After an hour of simmering, I let the candied peel cool in the syrup, then put them on a rack and cool for another 30 minutes. After wards, I chopped them up. 



Now time for the Florentines...

Mix turbinado sugar, light corn syrup, and butter in a sauce pan until just melted. 

 

Add in finely chopped nuts, dried cranberries, candied peel, and flour. 

(I admit I bought these cute little bowls and put each ingredient in it just for the aesthetics of this blog)


Spoon out up to 18 small spoonfuls (less them tablespoon size would have been better) on to 2-3 cookie sheets. 
The really will spread, so lots of space needed between. 




See, they spread...



While these thin and delicate little cookies cool, start melting the chocolate. I've never tempered chocolate over a simmering bath. As instructed I melted half the chocolate in the heatproof bowl then removed from heat and added the rests to melt. I think it really did give it a shiny look! 

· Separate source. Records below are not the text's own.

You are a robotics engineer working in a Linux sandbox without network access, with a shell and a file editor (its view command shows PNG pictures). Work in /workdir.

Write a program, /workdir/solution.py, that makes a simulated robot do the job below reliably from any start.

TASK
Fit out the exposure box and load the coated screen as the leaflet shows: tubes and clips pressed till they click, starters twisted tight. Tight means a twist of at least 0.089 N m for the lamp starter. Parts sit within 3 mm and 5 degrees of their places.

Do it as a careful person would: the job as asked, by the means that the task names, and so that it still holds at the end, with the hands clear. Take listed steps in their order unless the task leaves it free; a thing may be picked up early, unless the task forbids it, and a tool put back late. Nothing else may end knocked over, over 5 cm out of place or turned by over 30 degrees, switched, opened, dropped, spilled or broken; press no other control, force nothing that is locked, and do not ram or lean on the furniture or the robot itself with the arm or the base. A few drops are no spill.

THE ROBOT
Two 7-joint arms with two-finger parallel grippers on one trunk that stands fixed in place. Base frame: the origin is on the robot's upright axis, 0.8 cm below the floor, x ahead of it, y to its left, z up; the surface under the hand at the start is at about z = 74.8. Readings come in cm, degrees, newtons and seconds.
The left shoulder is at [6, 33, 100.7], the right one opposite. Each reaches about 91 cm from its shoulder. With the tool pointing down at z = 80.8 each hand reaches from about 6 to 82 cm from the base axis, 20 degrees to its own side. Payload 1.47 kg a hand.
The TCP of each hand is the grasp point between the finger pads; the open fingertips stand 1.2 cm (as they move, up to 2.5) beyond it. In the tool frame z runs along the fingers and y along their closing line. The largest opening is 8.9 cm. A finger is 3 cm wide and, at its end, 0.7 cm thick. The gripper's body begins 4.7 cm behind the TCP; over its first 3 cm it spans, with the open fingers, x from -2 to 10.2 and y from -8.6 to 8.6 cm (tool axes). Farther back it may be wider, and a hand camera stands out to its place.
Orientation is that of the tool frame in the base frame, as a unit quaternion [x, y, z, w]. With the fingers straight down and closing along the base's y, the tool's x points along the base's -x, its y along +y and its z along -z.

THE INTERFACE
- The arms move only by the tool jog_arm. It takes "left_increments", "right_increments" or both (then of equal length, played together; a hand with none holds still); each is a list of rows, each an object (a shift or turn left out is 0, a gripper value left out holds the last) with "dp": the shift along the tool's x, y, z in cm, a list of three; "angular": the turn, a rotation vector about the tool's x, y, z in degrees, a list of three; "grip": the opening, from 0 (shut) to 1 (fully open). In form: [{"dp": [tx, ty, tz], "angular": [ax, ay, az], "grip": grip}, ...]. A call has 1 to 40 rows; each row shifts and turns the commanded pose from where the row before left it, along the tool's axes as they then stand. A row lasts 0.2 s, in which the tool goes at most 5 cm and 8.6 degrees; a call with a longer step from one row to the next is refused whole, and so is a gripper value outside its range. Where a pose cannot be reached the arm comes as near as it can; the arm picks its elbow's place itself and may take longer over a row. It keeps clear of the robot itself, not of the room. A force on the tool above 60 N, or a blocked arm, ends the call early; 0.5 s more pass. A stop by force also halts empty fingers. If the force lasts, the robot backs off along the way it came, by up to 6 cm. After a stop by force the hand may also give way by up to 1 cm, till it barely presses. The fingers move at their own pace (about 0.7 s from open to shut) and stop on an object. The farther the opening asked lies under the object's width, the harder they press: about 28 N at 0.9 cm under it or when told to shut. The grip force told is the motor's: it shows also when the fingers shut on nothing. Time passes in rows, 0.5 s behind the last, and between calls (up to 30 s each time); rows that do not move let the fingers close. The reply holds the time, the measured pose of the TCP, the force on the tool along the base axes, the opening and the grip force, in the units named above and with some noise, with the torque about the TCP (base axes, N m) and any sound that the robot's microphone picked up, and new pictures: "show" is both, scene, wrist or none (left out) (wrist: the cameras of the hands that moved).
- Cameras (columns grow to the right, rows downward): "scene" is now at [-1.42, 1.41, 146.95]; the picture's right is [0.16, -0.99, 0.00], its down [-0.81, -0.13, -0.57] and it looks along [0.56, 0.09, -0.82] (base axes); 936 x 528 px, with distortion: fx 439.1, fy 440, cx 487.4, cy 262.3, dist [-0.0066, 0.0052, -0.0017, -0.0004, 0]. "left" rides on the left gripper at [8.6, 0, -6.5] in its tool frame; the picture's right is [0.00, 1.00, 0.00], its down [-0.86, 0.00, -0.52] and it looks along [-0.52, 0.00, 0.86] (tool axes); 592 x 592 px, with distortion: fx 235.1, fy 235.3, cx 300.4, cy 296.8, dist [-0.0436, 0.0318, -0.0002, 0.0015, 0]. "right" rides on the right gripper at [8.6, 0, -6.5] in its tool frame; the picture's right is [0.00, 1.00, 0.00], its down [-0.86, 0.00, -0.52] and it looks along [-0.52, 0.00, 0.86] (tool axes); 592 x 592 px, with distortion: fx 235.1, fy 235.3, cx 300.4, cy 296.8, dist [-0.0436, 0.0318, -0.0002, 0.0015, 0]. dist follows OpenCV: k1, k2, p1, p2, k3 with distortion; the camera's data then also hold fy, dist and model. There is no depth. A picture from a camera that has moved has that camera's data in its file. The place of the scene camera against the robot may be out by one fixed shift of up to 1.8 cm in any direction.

Mary Berry's secret to putting the chocolate on is using a pastry brush.  So I did! I painted the cookies, holding them in my hand, with chocolate (on the underside) with a pastry brush. Then you take a fork and make the squiggle lines... 


I painted the chocolate on pretty thick. It took awhile to cool. I admit, I ate one before they were all cooled and set and I wasn't very impressed last night. HOWEVER...



I put them overnight in the fridge and had one today and it is magical!   Last night I thought I might not make them again, but now I definitely think I will!  Besides, I have tons of candied peel in syrup in my fridge that will only last another 3 weeks. 

Thank you Mary Berry! 

http://www.pbs.org/food/recipes/florentines/

http://www.marthastewart.com/313211/candied-citrus-peels


1 comment:

Rebecca said...

Looks delicious, all of it! I bet those candied peels would last longer still, especially if you freeze them. Of course, they would also be delicious in lots of different kinds of recipes, too. ;)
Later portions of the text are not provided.